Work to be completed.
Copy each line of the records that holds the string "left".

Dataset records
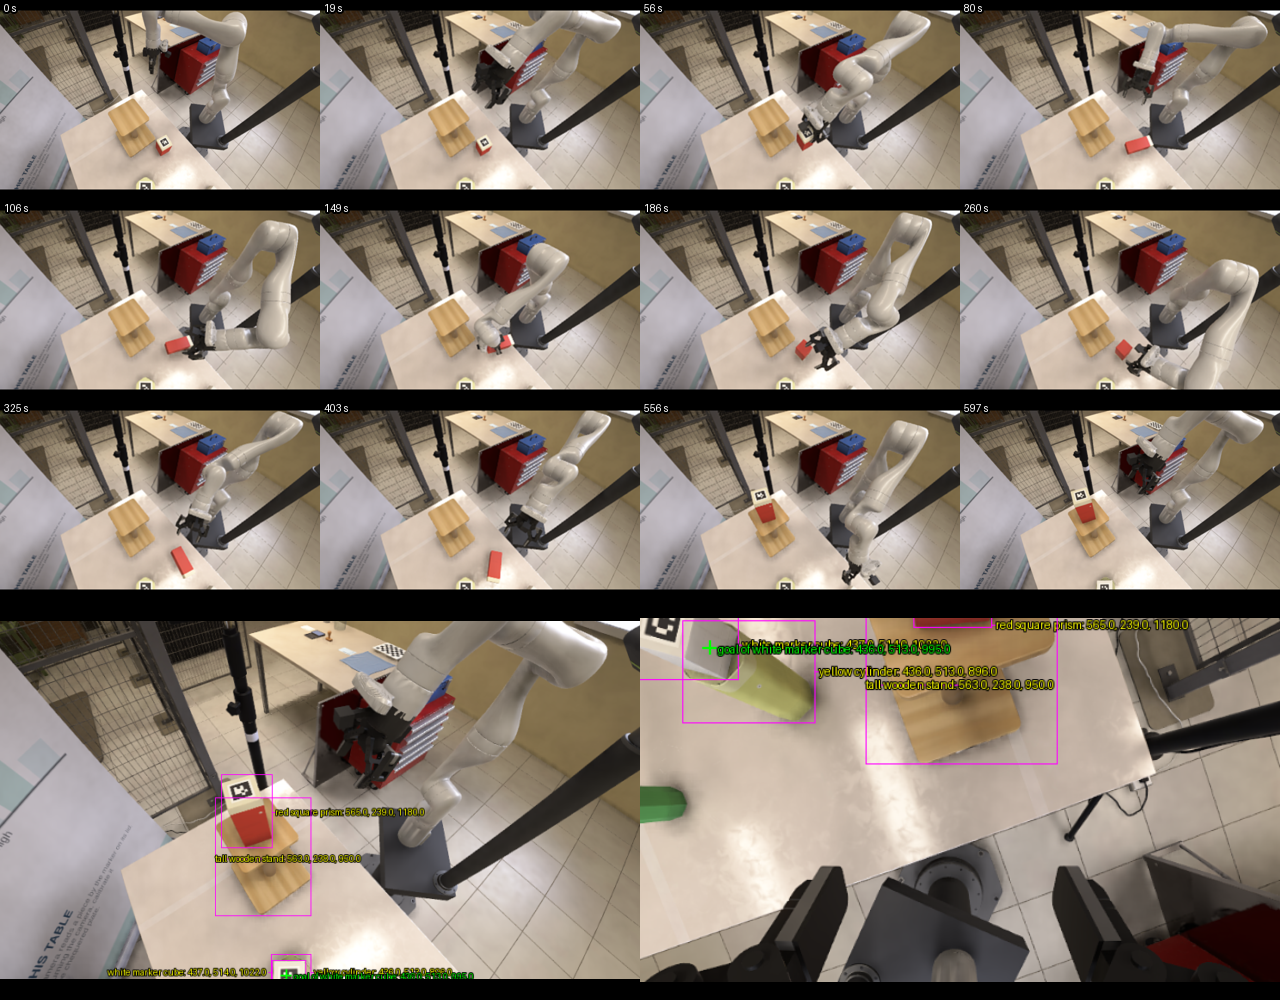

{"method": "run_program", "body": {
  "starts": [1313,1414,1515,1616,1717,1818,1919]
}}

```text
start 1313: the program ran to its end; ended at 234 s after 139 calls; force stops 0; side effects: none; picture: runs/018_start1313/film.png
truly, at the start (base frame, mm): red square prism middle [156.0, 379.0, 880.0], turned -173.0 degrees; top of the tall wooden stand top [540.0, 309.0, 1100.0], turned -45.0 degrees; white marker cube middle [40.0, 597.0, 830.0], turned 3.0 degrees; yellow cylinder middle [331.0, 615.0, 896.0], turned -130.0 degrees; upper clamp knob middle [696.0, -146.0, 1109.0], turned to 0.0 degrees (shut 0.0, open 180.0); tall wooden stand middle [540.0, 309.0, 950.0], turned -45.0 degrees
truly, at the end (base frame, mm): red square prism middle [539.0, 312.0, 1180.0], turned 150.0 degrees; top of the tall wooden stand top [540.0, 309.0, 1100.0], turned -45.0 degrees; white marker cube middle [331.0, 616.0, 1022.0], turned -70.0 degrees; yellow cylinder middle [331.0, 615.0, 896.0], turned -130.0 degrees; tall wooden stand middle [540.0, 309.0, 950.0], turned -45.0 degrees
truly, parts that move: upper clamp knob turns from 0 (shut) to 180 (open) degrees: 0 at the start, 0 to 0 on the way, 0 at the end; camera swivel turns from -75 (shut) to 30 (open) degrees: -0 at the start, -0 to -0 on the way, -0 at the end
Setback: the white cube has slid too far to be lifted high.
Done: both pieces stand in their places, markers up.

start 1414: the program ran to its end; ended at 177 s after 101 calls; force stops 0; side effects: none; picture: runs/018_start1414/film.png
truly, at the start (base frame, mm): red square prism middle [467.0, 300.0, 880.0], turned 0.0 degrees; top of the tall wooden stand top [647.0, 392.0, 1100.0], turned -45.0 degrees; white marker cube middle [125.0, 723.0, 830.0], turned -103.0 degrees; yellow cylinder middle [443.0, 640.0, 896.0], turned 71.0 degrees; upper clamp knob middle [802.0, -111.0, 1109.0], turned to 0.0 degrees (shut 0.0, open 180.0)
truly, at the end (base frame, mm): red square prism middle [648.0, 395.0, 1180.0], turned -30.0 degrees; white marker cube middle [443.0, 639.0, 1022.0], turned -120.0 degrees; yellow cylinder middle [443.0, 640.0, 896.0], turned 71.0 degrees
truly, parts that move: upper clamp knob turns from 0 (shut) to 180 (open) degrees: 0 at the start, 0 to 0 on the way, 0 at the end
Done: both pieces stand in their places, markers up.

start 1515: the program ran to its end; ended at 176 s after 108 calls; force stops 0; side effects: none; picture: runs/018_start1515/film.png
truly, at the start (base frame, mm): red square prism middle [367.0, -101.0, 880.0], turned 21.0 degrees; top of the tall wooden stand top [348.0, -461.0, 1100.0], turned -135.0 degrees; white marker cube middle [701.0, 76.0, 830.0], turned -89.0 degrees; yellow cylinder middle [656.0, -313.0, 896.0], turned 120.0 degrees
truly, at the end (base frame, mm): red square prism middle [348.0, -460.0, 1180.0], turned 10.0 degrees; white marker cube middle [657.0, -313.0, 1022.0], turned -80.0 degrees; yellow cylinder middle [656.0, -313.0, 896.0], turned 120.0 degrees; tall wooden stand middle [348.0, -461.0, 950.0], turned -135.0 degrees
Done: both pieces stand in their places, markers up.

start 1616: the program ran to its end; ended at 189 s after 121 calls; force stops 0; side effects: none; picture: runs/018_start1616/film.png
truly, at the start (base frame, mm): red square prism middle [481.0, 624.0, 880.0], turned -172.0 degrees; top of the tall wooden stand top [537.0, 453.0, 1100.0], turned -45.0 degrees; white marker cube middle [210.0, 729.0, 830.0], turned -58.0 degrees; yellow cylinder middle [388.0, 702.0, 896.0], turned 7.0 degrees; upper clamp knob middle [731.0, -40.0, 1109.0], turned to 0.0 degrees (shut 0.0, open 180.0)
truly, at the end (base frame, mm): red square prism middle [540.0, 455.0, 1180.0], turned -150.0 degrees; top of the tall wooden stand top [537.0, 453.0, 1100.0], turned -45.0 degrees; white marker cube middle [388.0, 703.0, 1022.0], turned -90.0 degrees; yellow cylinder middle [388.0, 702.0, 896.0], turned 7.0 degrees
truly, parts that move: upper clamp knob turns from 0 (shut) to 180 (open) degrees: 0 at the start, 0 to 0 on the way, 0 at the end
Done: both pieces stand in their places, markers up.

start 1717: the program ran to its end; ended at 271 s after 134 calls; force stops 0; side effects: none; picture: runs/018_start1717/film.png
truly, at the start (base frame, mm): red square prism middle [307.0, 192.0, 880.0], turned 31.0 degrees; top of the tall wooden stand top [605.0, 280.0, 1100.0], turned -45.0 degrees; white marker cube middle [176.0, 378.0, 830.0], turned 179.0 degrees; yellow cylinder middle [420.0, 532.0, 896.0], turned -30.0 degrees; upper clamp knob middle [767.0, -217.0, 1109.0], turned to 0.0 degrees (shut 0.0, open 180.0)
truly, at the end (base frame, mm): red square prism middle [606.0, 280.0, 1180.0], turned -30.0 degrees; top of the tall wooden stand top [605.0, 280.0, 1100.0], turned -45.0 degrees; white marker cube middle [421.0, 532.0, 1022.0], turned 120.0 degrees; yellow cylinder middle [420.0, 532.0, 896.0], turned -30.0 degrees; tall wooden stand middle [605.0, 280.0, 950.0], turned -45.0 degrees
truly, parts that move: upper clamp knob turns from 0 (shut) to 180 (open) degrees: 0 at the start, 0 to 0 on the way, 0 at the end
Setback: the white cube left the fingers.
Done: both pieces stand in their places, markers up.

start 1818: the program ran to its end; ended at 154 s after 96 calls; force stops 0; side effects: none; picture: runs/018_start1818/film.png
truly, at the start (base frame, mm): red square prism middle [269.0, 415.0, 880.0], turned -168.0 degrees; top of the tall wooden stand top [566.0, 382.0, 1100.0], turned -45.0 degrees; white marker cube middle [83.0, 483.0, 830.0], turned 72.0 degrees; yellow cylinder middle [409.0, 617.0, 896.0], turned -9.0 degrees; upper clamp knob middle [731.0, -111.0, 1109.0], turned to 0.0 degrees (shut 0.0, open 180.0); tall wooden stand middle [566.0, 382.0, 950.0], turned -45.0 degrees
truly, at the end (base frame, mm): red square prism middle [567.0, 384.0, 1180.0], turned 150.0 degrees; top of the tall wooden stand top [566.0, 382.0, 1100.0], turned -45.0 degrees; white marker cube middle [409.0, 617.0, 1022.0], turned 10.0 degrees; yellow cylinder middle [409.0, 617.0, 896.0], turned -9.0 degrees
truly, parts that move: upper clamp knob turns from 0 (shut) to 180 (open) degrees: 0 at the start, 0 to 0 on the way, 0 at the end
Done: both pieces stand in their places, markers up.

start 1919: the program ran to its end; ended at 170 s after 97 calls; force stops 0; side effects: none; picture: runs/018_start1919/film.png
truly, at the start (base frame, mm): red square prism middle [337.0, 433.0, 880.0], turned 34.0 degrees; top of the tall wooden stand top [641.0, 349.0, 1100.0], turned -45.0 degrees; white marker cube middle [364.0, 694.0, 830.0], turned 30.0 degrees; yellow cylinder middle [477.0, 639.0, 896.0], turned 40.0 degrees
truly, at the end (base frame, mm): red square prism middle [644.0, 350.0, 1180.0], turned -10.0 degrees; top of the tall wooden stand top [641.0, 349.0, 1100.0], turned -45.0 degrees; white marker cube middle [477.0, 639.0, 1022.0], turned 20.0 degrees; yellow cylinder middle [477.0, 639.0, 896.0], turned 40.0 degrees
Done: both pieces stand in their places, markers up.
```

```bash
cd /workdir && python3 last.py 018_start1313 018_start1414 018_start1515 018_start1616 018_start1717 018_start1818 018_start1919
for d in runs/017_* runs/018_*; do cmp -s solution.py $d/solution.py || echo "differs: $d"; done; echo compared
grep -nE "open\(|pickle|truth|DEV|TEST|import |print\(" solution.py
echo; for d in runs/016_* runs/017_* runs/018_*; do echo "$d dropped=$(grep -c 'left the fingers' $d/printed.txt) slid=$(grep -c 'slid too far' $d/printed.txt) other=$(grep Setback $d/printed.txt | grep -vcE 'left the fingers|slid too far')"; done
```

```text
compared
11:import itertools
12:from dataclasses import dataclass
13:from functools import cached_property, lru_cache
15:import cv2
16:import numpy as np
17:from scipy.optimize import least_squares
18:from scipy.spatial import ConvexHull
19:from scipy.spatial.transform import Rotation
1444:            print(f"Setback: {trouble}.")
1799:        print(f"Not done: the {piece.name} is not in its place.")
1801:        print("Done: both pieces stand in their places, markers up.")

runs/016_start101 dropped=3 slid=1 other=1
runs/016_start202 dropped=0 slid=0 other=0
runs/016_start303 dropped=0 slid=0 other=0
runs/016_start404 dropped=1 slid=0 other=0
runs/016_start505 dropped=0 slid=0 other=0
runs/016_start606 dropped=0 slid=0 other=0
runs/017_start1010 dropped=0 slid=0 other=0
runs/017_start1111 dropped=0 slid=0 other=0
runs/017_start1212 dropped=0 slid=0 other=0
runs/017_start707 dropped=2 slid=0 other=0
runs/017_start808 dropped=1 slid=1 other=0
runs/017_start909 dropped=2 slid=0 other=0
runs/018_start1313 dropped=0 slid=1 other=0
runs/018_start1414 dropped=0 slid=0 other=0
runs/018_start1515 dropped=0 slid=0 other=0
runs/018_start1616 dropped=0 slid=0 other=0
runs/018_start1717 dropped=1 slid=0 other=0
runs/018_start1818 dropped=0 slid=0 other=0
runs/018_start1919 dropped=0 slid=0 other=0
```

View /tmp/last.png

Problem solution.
Setback: the white cube left the fingers.
echo; for d in runs/016_* runs/017_* runs/018_*; do echo "$d dropped=$(grep -c 'left the fingers' $d/printed.txt) slid=$(grep -c 'slid too far' $d/printed.txt) other=$(grep Setback $d/printed.txt | grep -vcE 'left the fingers|slid too far')"; done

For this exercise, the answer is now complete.